Катерина Федосеевна, поправив фитиль в лампе, пошла на кухню готовить ужин.

— Ну, Рубанюк, Дрогобыч наш, — сообщил Бутенко, кивнув на приемник. — Ставь флажок.

Он искоса наблюдал, как Петро, тяжело переставляя усталые ноги, побрел к карте, потом сказал:

— Садись-ка, поговорим. Как ты работаешь, дружище, я видел. Пока претензий нет. А вот вид у тебя неважный. Не следишь за своим здоровьем. Устаешь здорово?

«Так и есть, мать нажаловалась», — догадался Петро.
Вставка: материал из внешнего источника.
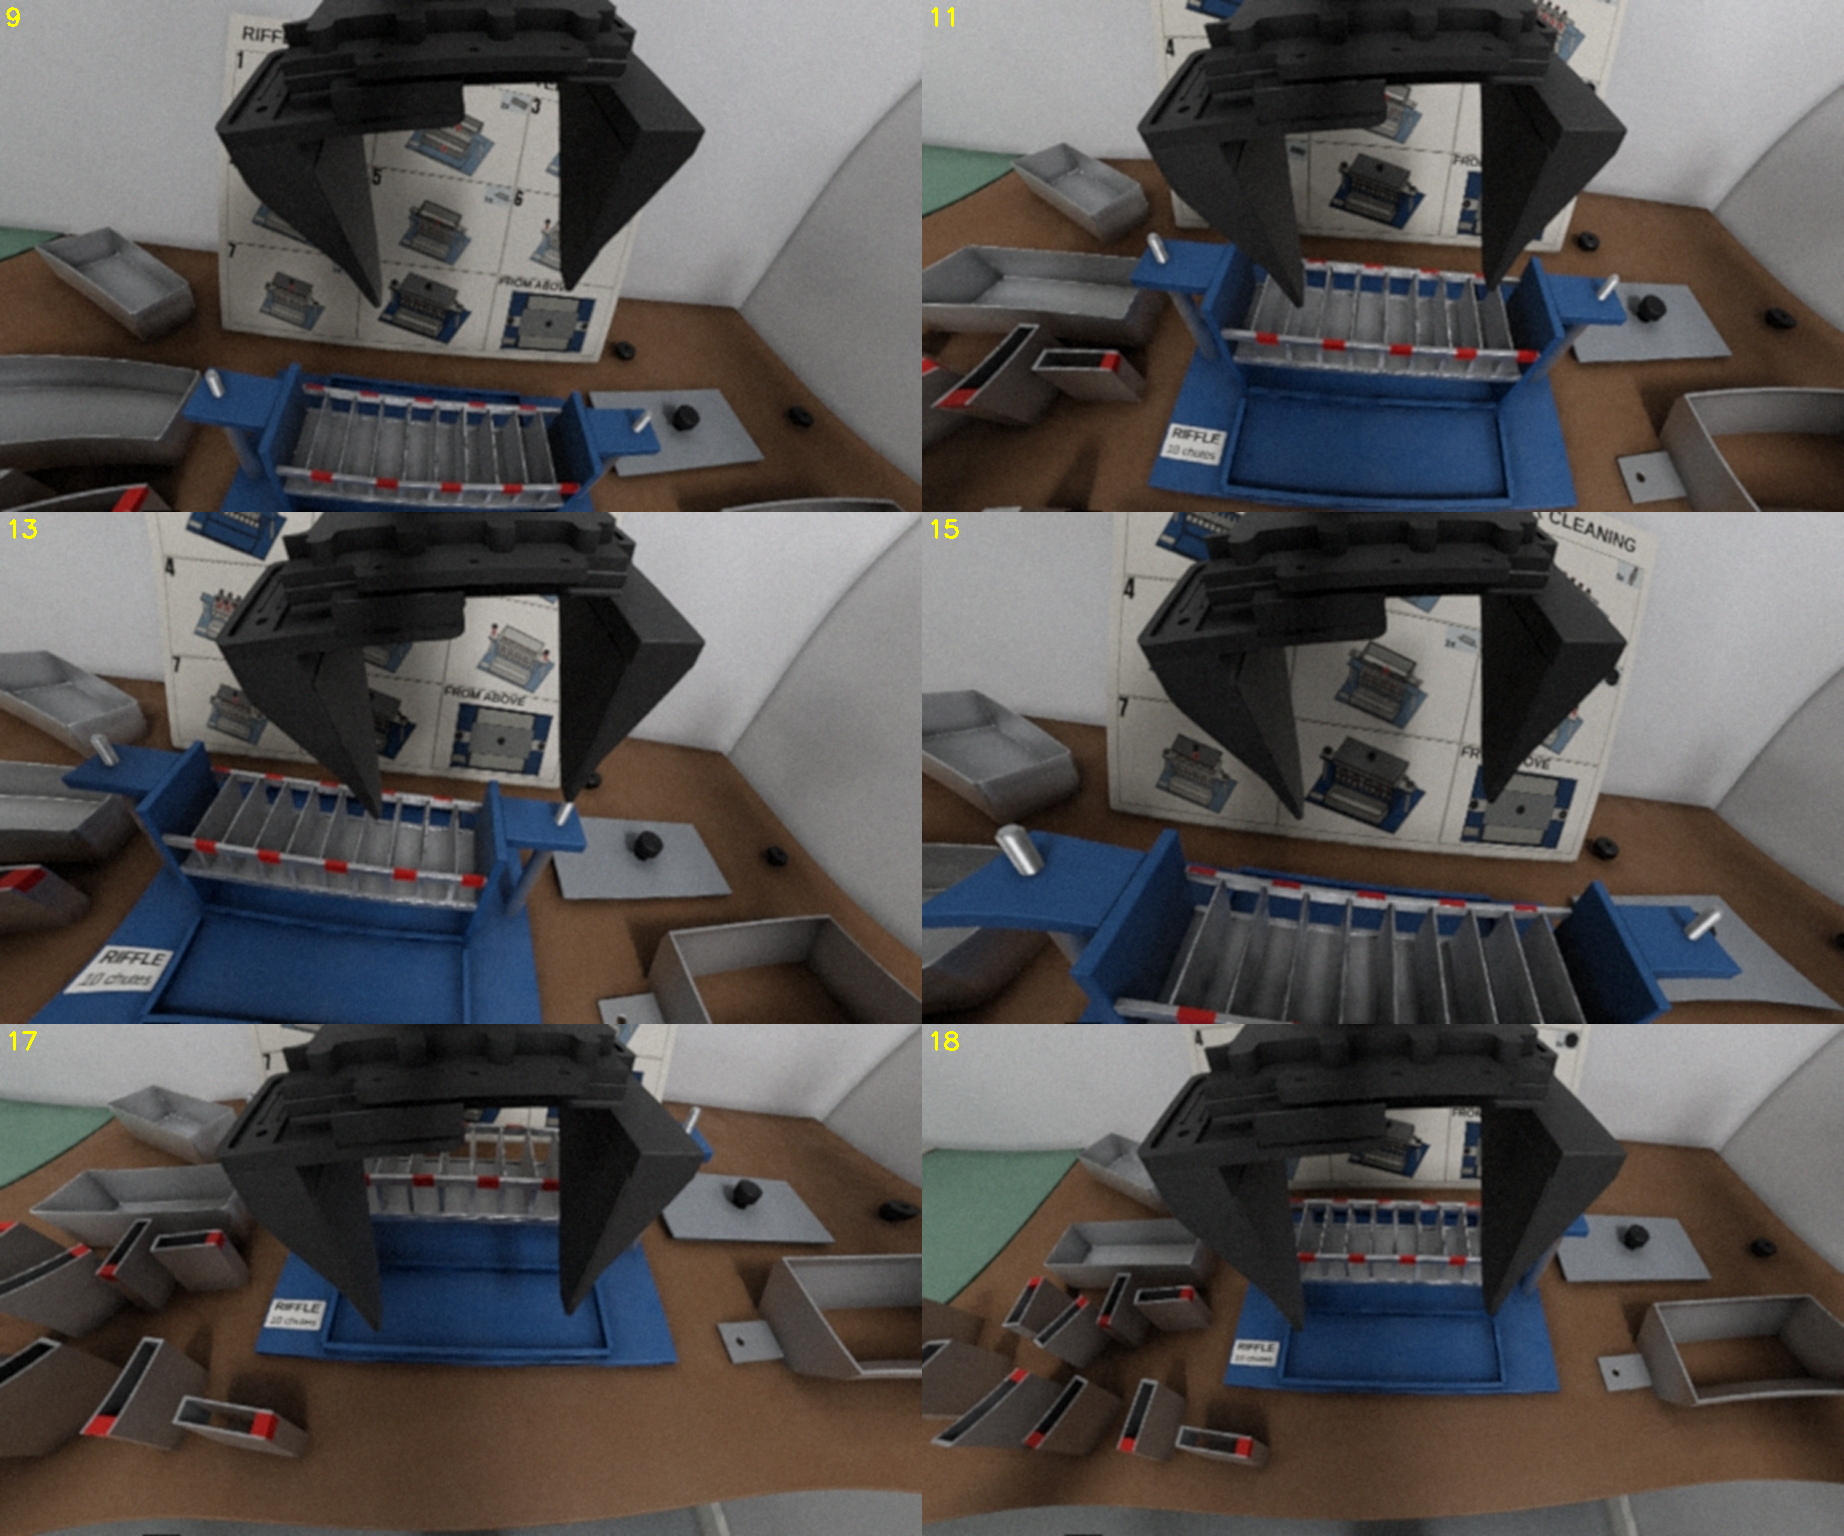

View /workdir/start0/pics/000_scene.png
— Чувствую себя ничего, — сказал он.

— А вот я устаю чертовски, — пожаловался Бутенко, — иногда с ног, понимаешь ли, валюсь. И честно признаюсь, так хочется выкроить свободный денек, забраться куда-нибудь в лес или на речку… поспать вволю, рыбку поудить. Ты давно не рыбачил?

— Давно.

— Это напрасно. Удочки есть у тебя?

— У Сашка́ нашего есть.

— Давай-ка завтра на Днепр с тобой катнем! Рыбные места знаешь? Лето проходит, а я ни разу на рыбалке не был. Дела наши никуда не уйдут, прах с ними. — Бутенко вдруг сердито вздернул бровь. — Чего ты ухмыляешься? Я серьезно говорю.

— Ни на какую рыбалку вы не поедете.

— Я? Федосеевна! — уничтожающе глядя на Петра, крикнул Бутенко. — Вы нам крупы какой-нибудь сможете пораньше распарить? На зорьке пойдем с вашим сыном рыбачить.